Наверное, он перешёл ту грань, которая удерживала больную любовь в моём сердце. Что-то надломилось во мне у столба. Уверенность? Вера в справедливость? Убеждённость, что у всего живого есть душа? Ничего не осталось. Только ненависть, погребённая под полнейшим безразличием к себе.

Странно, но стоя под обжигающим потоком воды, дыша тяжёлым, густым паром, упираясь лбом в нагревшийся кафель, мне было всё равно, что ещё сделает со мной хозяин. Прошлое осталось в старом году, настоящее ничего хорошего не предвещало, а будущее здесь окончательно стёрто для меня. После такого позора я не смогу вернуться к отцу и жить так, будто всего лишь каталась в отпуск.

– Ирочка, что же ты встала? – ворвалась в ванную комнату тётя Полина, и сквозняк противно скользнул по ногам, запуская крупную дробь мурашек. – Тебя три дня лихорадило, а ты полезла в душ.

Женщина протянула руку, отсекая воду и вытягивая меня. На плечи лёг длинный, махровый халат, укутывая в пушистый кокон. Поля подтолкнула в спину, охая и бубня неразбериху под нос.

– Посиди в кресле, пока я сменю бельё, – засуетилась Полина, скоро перестилая постель. Только перья летали, да невесомые пылинки поблёскивали в свете фонарей.

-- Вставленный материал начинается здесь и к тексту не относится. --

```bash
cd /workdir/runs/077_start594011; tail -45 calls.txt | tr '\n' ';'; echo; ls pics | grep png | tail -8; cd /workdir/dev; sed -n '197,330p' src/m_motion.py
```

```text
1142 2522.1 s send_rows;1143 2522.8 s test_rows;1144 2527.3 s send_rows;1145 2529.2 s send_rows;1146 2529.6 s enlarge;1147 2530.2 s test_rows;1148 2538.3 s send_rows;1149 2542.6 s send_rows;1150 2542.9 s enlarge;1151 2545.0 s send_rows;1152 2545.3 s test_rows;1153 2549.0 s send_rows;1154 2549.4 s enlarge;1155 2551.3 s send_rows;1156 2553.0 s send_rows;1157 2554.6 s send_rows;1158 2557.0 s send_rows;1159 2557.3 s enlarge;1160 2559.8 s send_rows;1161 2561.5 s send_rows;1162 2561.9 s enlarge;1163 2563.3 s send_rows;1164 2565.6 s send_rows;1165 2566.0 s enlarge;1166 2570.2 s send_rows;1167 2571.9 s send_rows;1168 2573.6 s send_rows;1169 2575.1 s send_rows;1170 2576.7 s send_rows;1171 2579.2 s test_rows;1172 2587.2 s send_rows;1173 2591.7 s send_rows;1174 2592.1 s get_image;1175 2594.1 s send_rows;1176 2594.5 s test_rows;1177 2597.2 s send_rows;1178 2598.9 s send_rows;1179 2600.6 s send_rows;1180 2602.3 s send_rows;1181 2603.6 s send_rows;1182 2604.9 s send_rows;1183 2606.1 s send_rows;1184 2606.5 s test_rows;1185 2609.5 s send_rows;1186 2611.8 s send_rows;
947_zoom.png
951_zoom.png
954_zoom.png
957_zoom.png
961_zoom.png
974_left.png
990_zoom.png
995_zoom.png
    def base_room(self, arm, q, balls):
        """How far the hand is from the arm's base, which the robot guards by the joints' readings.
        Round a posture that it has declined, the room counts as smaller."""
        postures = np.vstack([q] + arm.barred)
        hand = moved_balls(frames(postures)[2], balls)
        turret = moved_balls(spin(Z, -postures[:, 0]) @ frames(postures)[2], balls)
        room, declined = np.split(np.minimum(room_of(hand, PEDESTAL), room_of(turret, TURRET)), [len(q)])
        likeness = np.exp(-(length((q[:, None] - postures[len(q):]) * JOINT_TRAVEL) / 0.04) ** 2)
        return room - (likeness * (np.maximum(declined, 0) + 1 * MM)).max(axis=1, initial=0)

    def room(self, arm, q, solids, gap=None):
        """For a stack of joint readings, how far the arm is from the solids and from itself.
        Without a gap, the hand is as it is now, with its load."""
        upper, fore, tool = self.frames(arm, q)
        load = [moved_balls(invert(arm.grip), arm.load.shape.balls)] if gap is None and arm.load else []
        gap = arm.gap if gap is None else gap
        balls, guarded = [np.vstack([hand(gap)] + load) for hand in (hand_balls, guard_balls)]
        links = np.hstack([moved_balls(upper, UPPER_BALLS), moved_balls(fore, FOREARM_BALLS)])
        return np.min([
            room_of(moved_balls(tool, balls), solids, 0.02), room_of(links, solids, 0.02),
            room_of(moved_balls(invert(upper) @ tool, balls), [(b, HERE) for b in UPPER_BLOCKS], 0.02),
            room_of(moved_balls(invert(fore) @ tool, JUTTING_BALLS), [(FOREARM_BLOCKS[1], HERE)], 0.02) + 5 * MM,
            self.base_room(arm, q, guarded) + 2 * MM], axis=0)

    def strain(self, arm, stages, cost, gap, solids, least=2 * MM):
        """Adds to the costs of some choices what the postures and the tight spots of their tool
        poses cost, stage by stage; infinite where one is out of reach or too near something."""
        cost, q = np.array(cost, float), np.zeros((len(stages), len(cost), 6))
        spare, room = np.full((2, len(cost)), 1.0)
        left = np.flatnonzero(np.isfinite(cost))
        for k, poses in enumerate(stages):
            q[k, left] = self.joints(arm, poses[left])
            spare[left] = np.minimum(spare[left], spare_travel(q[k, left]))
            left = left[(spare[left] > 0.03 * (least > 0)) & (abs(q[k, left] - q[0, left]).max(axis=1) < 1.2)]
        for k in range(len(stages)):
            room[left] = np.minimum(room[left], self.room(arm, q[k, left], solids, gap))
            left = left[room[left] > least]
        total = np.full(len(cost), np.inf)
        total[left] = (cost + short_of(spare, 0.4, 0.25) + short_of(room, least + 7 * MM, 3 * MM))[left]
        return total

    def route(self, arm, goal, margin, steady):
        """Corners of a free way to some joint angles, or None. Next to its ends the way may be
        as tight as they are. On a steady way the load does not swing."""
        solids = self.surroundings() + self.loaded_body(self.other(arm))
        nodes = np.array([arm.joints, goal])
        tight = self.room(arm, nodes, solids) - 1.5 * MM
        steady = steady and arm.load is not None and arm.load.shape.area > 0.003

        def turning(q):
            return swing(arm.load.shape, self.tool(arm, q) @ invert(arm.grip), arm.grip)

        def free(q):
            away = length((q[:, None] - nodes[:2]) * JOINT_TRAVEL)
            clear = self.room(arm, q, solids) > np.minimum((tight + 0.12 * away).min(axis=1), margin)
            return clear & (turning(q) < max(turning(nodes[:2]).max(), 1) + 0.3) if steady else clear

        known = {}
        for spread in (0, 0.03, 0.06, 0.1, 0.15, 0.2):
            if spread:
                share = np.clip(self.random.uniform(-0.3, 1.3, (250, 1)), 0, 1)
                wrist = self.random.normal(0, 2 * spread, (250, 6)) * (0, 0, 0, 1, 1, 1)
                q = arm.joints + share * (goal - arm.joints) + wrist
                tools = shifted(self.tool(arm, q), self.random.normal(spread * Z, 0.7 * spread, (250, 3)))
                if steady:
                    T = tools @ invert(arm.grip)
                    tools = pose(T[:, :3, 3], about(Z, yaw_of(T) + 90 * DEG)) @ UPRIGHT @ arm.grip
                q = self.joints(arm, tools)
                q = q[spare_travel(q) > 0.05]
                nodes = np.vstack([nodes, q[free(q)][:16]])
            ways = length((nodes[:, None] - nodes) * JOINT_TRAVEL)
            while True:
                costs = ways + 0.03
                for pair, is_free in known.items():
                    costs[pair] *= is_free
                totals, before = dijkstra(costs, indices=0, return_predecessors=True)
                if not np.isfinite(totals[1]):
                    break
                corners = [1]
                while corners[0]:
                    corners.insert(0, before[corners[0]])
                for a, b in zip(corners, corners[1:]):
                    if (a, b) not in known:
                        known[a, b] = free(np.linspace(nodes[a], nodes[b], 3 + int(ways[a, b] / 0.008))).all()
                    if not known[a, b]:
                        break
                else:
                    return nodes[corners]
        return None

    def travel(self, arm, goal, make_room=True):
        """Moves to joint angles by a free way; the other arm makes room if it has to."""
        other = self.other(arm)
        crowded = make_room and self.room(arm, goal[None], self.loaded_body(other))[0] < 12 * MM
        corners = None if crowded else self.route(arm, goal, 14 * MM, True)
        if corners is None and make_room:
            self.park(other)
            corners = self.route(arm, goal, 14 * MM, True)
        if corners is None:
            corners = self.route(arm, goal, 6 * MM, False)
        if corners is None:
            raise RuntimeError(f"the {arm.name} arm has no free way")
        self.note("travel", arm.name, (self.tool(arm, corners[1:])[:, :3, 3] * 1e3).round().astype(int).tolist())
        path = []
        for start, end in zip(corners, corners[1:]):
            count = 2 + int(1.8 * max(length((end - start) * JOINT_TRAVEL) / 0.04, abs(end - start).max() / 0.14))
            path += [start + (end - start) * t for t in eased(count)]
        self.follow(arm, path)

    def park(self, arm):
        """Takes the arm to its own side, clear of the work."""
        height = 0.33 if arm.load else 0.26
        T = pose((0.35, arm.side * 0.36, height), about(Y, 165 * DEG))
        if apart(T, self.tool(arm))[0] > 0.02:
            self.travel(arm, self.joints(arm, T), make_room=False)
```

Встала, как только Полина закончила, и резко потемнело в глазах, заваливая обратно. Сколько же надо восстанавливать сил, чтобы так не штормило?

– Быстро в кровать, – прикрикнула она, как только меня повело в сторону. – И чтобы не смела вставать, пока достаточно не окрепнешь.

– Мне нельзя долго лежать, – качнула головой, послушно влезая поверх одеяла. – Игнат будет недоволен и зол.

– Улетел Игнат, – вздохнула Полина.

– Куда? – безразлично спросила, лишь бы не молчать. Жутко соскучилась по общению за неделю молчания. Хотелось просто поговорить.

– В Италию. Партнёр там у него, – не глядя ответила Поля, связывая бельё в узел. – На все новогодние каникулы уехал. Так что отдыхай, Ириш, и не волнуйся.

12. Глава 12

Время неспешно текло, отсчитывая день за днём. В отсутствии Немцова дом спокойно спал, снизив всю деятельность до минимума. Мария ушла в кратковременный отпуск, пользуясь короткой передышкой, а непритязательную еду на трёх человек готовила Поля.

Я с каким-то болезненным кайфом отлёживалась в кровати, куталась в халат и ела как нормальный человек, а не как послушная собачка. Никогда не думала, что буду с восторгом сидеть за столиком и орудовать столовыми приборами. Как ничтожно мало нам надо для счастья. Забери привычные вещи, отними устаканившуюся жизнь, а потом выдавай по капельке, строго дозируя, чтобы не было передоза.

Сколько бы тётя Полина не уговаривала выбраться из ракушки и пойти погулять во двор, я упиралась и сидела в комнате, боясь высунуть из временного убежища нос. Было стыдно даже перед фотографиями, занимающими место на стенах. Знала, что ни в чём не виновата, но все действия Игната покрывали позором именно меня.

Много думала все эти дни. Вся моя гордыня в прошлой жизни, всё моё деление на хороших и плохих, все мои скептические взгляды на мужчин, оказались погребены под толстым слоем рабского договора, спасающего отца от тюрьмы. Кто я теперь? Не человек, не женщина, не свободная личность, имеющая право на гордость и самоуважение. Уважения больше нет. Я была сама себе противна. Знал бы папа…

Очень хотелось позвонить ему, поздравить с Новым годом, узнать, как у него дела, просто послушать голос и утереть не сдержавшуюся слезу. Только вбитые в подкорку мозга правила, заставляющие отвечать за взятые обязательства, не давали нарушить договорные условия. Вот зачем отец с детства вкладывал эту догму в меня?